Jan. 28th, 2012

walkitout: (Default)
I've been having some fun at AlleFriezen, finding (and/or confirming) dates for people that I was having trouble with in genlias.

A pause to explain what that meant: AlleFriezen has digital images of the Civil Registry books for some of Friesland and a search engine on top of that. Genlias has transcriptions of the Civil Registry books for some of the Netherlands and a (better) search engine on top of that. Transcriptions are awesome, however, sometimes information is present in the images (and the original) that does not get transcribed. So I might have a bunch of death records in Johannes Bakker in genlias that _might_ be my Johannes Sijmons Bakker, but no way to be sure if the spouse/parents fields are not filled in.

I've found several death records that I didn't have for people in my paternal grandfather's ancestry (great grandparents and above, plus collaterals -- I think I blogged about how excited I was to find Aebe Smit's death certificate and how shocked I was at how late he died). Most recently, I found the death record for Johannes Sijmons Bakker, where I was puzzling over where he was born. I eventually thought to just go through the place name list in genlias for Friesland, where I found it: http://en.wikipedia.org/wiki/Itens. Bakker broke my Friesland rule! He was born more than 7 miles away from where he lived and died (this is funny but it isn't a joke) -- and the information is all in one record (born in Ytens, lived in Pingjum) so if there's a mistake it isn't mine.
walkitout: (Default)
I was trying to decipher some handwriting on an entry in the Dutch Civil Registry. I do okay with some of this stuff, because I've developed some domain knowledge, but I really suck at reading old handwriting, especially the very flat kind.
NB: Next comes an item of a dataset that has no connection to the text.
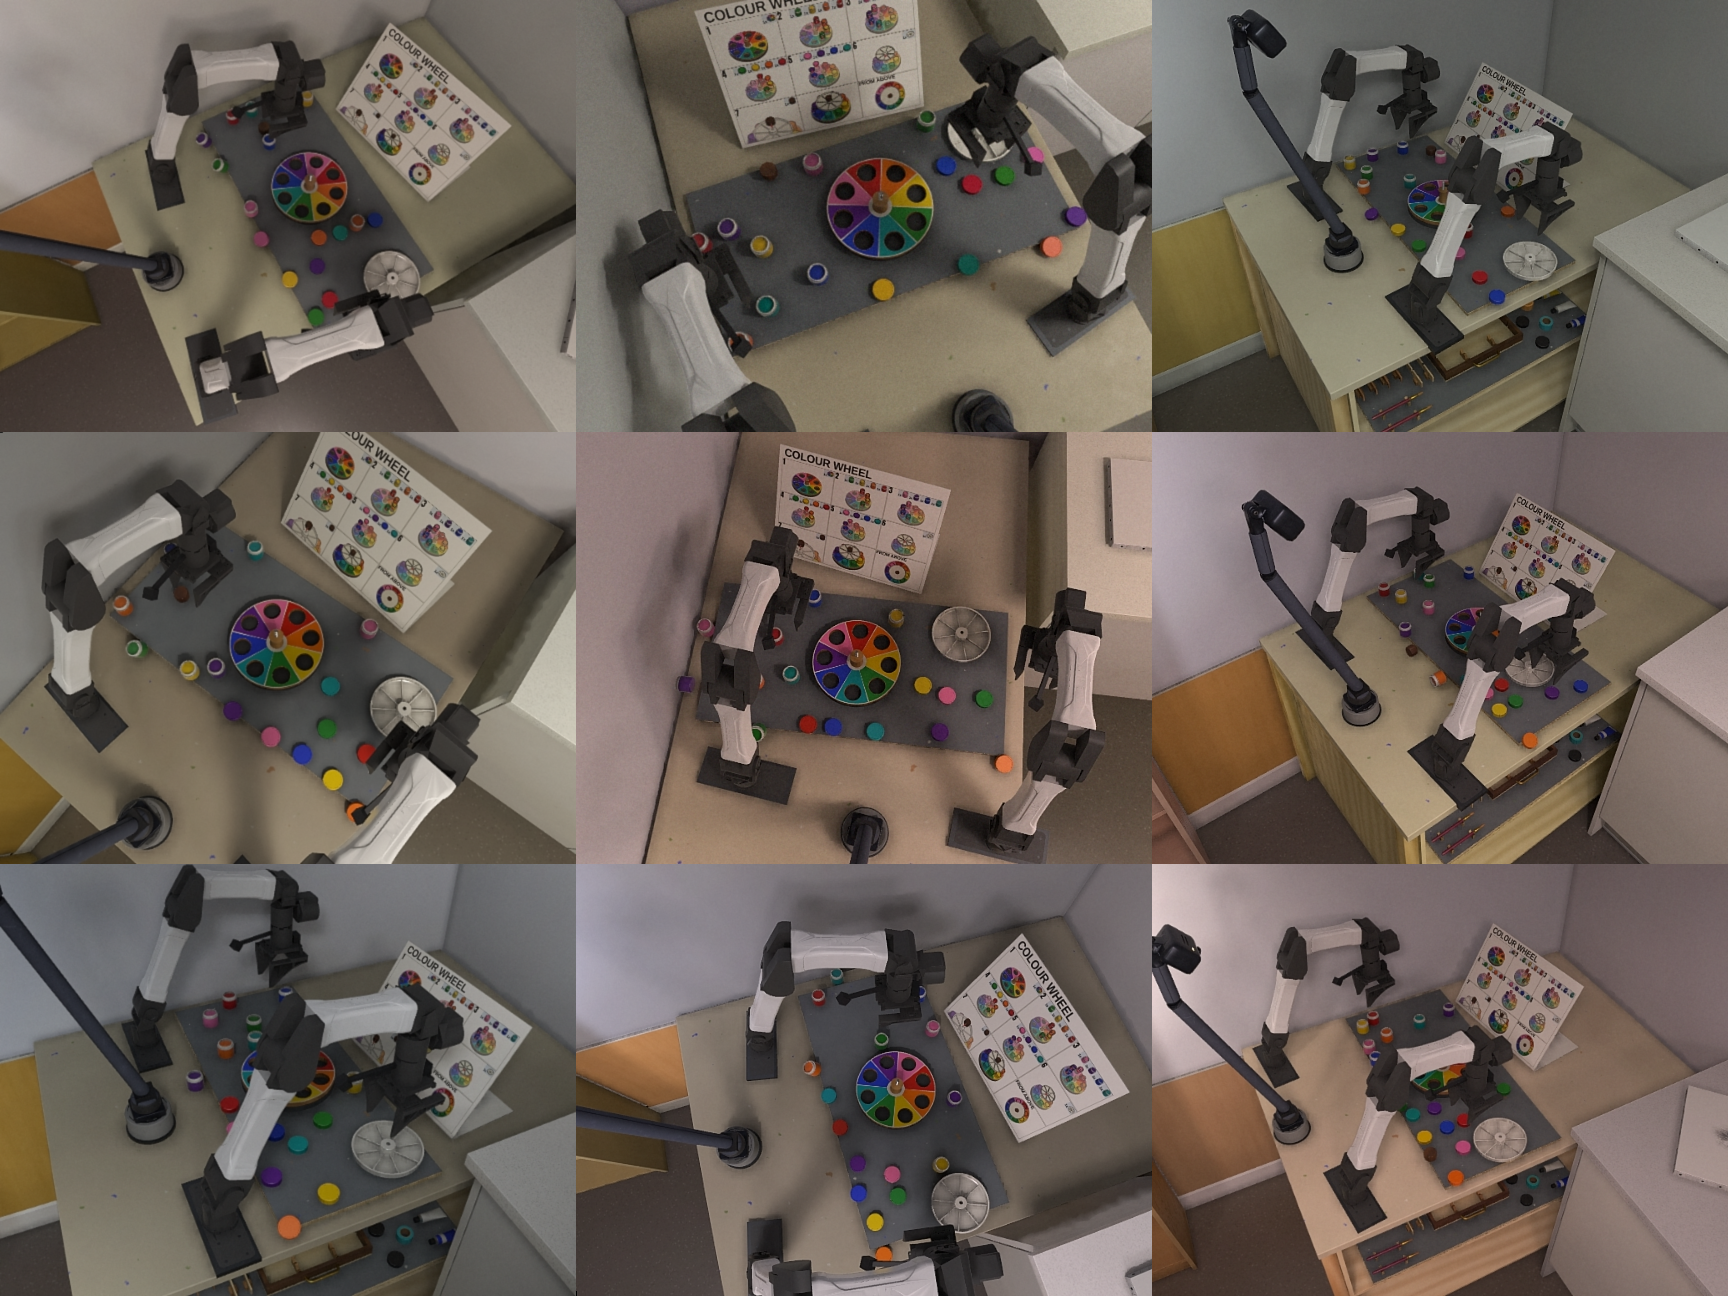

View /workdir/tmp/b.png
Also, the strategy in the registry (at least this one) seems to be to write to a certain point and then continue on the next line without any sort of punctuation like a dash or hyphen to indicate a word break.

Nevertheless, I'd figured out that the mother's first name was "Marijke" and it was an old enough record on an old enough person that there didn't seem to be last names for either parent, just first name and patronymic. I was reasonably certain the mother's patronymic was "Feddes" but I figured I'd google it, because people like to reuse names so if Marijke Feddes was a reasonable name in Pingjum in the early 19th century, _someone_ is walking around with it now.

Sure. Someone is [actually not true. Someone is researching a Marijke Feddes from the 17th century. Or thereabouts. On a Frys genealogy forum. *sigh*] But if you google a name that distinctively Frys, and you have .nl turned on in your google preferences, you _will_ find yourself reading a post that is not English and not Dutch. It's really bad when you kind of _can_ read it, but it's confusing, because it takes a second or two to work out what language you're reading it in.
walkitout: (Default)
I've known for a while that you can get older record sometimes out of tresoar, that is, church records of births/baptisms/marriages/deaths rather than civil registry entries. However, it's been very hit or miss in looking for anyone in particular, because it's almost exclusively patronymics at that point so if you don't know a lot about the person you are looking for you are screwed.

But I got lucky today. I was trying to pry Sjoerd Sybes Veeman's parents out of a death record in the civil registry, and I was having trouble reading his mother's patronymic (first name was obviously Pietje). Sheer dumb luck handed me his parents' marriage record in tresoar, and I knew it was the right people (Boksum? In that decade? Not likely to be two of them), and Pietje's patronymic made sense of the handwriting (Rinnerts -- I was not going to figure that one out on my own).

This is weirdly fun. Pietje is my great-great-great-great-great-grandmother. If I did that correctly. I've been really lucky with AlleFriezen, picking up several parents out of death records that I didn't think I'd ever get online.